While I maintain a broad visual practice, including drawing, mapping, collaging, and diagramming, I will focus these remarks on my photographic work.  I am particularly interested in how photography can pry open the urban moment--the tiny, crystalline, yet ephemeral increments that unfold within intimate urban spaces. To track these moments I search the interstitial spaces, fragile ground, odd corridors, and recombinant environs that best reveal something of the urban. Ultimately, since the city is an uncanny cipher, I look for it through signals, noise, layers, jagged edges, soft wares, connective tissues, ghosts, hoaxes, fetishes, archives, dreams, and buried treasures.  

Tools

 

Having studied photography and printmaking in college in the 1980s, I have long been at home in the world of analogue production: the nervous red safelight, the film canister, the trays of acetic acid and ammonium thiosulphate, the contrast filters, the big metal timer clock, the improvised burning and dodging wands.  I have also experimented with large format photography, xerography, scanography, camera obscura, and cyantotype.  However, in 2007 I made the leap to digital photography, with all the losses and gains that come with such a move.  

 

In making images these days, I use a variety of tools and techniques.  I shoot most of my work in RAW format with a Cannon Mark 5DII using prime and adjustable lenses and playing with focal lengths, apertures, exposure times, orientations and framing conventions.  While I prefer the control afforded by manual focus, a degenerative eye disease (kerataconus) requires that I use auto-focus.  To compose images, I draw on several production tools and techniques, including photogrammetry, stitching, collage, tilt-shifting, layering and ghosting.  For post-exposure work, I use Archview/GIS for maps, InDesign and Sketchup for layout projects, and Photoshop for color correction, tone mapping, white balance, and sharpness gradients.  I am particularly interested in the algorithms that govern signal process operations, because "systemic inequality can haunt machine intelligence." 

 

Approach

Since my visual practice is geared toward the city as both object and muse, it is necessarily part part social research and part creative endeavor.  While I work within the traditions of architectural and documentary photography, my upbringing in the industrial Midwest has profoundly shaped how I approach this work, disposing me toward the ordinary, the quotidian, and the banal.  For example, I deploy the techniques of architectural photography not to lionize elite or iconic buildings, but to explore the mundane spaces and ordinary urban landscapes that surround us from day to day.  And unlike most documentarians, I use photography not to construct fixed narratives of individuals or groups or places, but instead to explore contingent relationships between people and cities in a wide variety of locations.
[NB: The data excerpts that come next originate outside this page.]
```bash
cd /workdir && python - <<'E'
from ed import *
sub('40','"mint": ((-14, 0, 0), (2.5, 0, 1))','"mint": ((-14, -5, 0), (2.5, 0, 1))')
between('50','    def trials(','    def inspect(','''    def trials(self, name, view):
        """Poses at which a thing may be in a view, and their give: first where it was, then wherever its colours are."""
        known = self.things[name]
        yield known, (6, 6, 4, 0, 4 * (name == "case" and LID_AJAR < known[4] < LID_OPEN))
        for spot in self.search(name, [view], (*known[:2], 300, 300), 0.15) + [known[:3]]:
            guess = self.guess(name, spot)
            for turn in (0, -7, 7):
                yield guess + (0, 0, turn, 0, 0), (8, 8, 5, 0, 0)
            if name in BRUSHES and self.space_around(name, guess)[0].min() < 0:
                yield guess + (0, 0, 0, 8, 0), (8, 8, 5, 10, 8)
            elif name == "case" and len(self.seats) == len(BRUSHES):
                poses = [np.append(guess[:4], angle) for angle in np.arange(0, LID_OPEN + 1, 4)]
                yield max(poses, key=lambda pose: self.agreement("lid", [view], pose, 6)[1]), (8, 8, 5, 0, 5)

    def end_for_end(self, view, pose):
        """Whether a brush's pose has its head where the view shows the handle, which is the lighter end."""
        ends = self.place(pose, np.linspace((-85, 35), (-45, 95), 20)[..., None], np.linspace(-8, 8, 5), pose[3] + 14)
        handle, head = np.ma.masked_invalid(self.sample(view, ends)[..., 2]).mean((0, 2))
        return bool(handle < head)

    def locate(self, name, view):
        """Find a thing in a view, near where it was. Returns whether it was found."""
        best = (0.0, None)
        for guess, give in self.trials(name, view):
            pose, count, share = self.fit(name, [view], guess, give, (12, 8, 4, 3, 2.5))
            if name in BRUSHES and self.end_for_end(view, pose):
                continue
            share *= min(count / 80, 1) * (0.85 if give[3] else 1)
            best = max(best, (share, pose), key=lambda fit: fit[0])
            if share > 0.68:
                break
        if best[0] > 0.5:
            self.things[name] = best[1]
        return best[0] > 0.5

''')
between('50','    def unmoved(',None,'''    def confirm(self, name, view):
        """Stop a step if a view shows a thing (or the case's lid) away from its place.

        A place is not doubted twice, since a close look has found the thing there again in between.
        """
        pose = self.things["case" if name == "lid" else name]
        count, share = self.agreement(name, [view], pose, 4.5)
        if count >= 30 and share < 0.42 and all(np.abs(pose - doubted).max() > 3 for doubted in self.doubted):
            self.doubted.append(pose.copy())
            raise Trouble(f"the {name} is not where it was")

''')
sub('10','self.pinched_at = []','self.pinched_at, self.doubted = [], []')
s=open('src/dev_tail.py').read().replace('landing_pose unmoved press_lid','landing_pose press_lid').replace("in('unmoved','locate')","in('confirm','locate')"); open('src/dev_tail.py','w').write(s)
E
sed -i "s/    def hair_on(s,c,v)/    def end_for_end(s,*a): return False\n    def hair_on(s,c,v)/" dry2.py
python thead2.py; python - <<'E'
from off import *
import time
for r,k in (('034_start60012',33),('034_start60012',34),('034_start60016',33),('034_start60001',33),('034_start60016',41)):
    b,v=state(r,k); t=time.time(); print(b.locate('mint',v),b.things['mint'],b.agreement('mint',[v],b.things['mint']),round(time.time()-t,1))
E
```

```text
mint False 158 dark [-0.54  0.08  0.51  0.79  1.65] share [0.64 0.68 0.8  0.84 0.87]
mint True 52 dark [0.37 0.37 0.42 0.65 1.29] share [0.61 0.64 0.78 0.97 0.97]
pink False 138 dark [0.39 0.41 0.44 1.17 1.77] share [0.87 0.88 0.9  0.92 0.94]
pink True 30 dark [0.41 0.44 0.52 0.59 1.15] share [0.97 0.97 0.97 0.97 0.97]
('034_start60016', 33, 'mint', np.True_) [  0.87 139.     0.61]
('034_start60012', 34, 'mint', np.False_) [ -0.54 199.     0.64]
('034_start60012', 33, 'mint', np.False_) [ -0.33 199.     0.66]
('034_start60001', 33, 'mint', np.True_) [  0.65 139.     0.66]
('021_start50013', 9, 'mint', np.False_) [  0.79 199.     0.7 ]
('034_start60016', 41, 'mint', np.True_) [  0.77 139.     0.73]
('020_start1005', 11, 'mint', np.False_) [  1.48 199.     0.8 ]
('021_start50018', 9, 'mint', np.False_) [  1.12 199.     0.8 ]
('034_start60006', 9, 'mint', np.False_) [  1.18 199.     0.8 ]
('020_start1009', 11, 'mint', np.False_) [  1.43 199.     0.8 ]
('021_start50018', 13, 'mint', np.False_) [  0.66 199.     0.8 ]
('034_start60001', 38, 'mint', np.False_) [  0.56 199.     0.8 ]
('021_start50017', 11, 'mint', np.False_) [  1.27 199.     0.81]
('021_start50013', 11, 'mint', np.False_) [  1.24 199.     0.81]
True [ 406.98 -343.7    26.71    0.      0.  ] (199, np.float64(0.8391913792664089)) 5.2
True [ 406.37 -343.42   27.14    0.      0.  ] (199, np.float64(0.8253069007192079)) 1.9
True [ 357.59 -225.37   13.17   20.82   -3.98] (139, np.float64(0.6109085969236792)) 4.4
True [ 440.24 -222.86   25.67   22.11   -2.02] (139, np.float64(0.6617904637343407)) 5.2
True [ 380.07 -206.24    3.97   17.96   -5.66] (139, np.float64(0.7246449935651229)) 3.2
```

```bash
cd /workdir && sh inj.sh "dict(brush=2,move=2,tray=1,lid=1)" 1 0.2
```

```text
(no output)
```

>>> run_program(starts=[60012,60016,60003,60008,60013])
I am particularly interested in serial photography, whether thematic, sequential capture, or databasing.  Here, digital photography holds a clear advantage, since one can make multiple exposures without the expense and environmental consequences that come from printing hundreds of images.  Taking a thematic approach, I use photography as a tool for inquiry-driven research, going out into the field for photo shoots with a clear agenda of what I want to gather.  With a sequential capture approach, I select an particular location for documentation, making images in a linear spatial progression--down a street, or along a boundary for example.  And through a databasing approach, I gather large numbers of images, either taken by me or from a photographic archive, in order to draw conclusions about visual, spatial, or social patterns.  For example, I am currently working with google earth images to study urban morphologies of Mexico City.

 

The Visual Document

Documentary photography enjoys a longstanding, if troubled, relationship with social research.  Progressive-Era reformers in the nineteenth and early twentieth centuries such as Jacob Riis, Lewis Hine, Dominique Darbois, and Alice Seeley Harris used photographs to depict 'social ills' of tenements, factories, and colonialism respectively.  They inspired a generation of sociologists, planners, and activists to deploy photography as a tool of urban documentation and social reform.

 

In the 1930s, the U.S. Federal Government hired a group of leading photographers to document work by the Farm Security Administration, sending into the field such experts as Dorthea Lange, Arthur Rothstein, and Marion Post Wolcott.  Perhaps the apogee of classic documentary photography used in social research came with the 1945 publication of The Black Metropolis by St. Clair Drake and Horace Cayton, which used illustrations taken by New Deal photographers Russell Lee, John Vachon, Jack Delano, and others.   Meanwhile, artists such as Walker Evans, Berenice Abbott, and the hitherto-unknown Vivian Maier used photography to experiment with the formal language of images and to push the instrumental tolerances of the camera toward new modes of seeing and visioning.  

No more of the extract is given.